4 Solutions to Queensland’s Rental Market Problems

The numbers cast a gloomy shadow over the sunny state rental market, but there are solutions available to help solve the problem.

1. Increase supply

Increase the availability of affordable long-term rental properties.

2. Help first-time homebuyers

Different Ways of Support and Encouragement first home buyer Home ownership should be considered.

The scheme could instead include a transition to land tax for all buyers. stamp duty.

3. Help investors keep properties in the long-term rental market

Rental properties need to grow rapidly, and one way to do that is by encouraging real estate investment.

However, this requires conditions and governments to encourage investment in the real estate market instead of driving up investment costs.

It is not unreasonable for governments to seek new revenue due to extreme spending due to the COVID-19 pandemic.

However, we must consider possible unintended consequences of current housing market conditions.

4. Remove the barriers and complexities of accessing credit

Implementation of a new land tax aimed at investors will continue to curb real estate investment.

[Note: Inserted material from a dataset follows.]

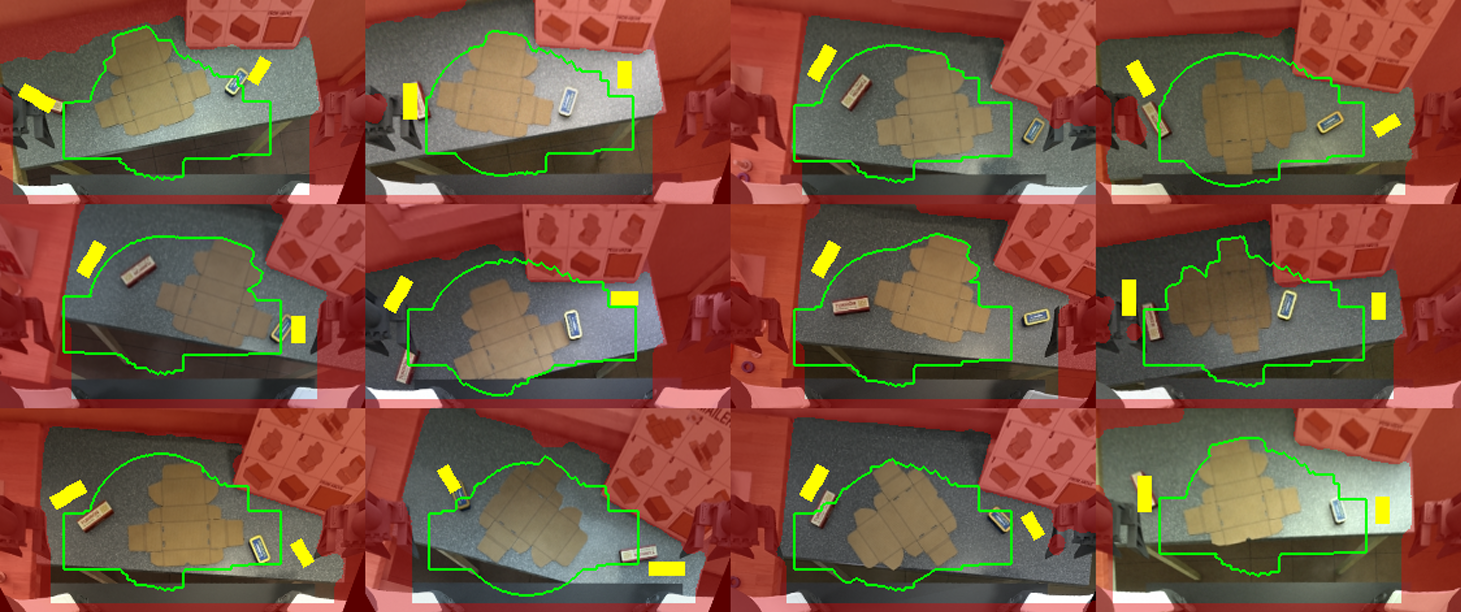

In recent years, we have seen lenders start charging investors an interest rate premium on mortgages. Banking regulator APRA implements macroprudential policies that restrict investors’ access to credit. State governments will raise taxes on investment properties.

As a result of these decisions, we are now seeing the cumulative effect of investment deterrence, leading to the tightest rental market on record.

Rent shortages and affordability challenges are expected to continue, especially if housing policies and tax systems fail to account for unintended consequences.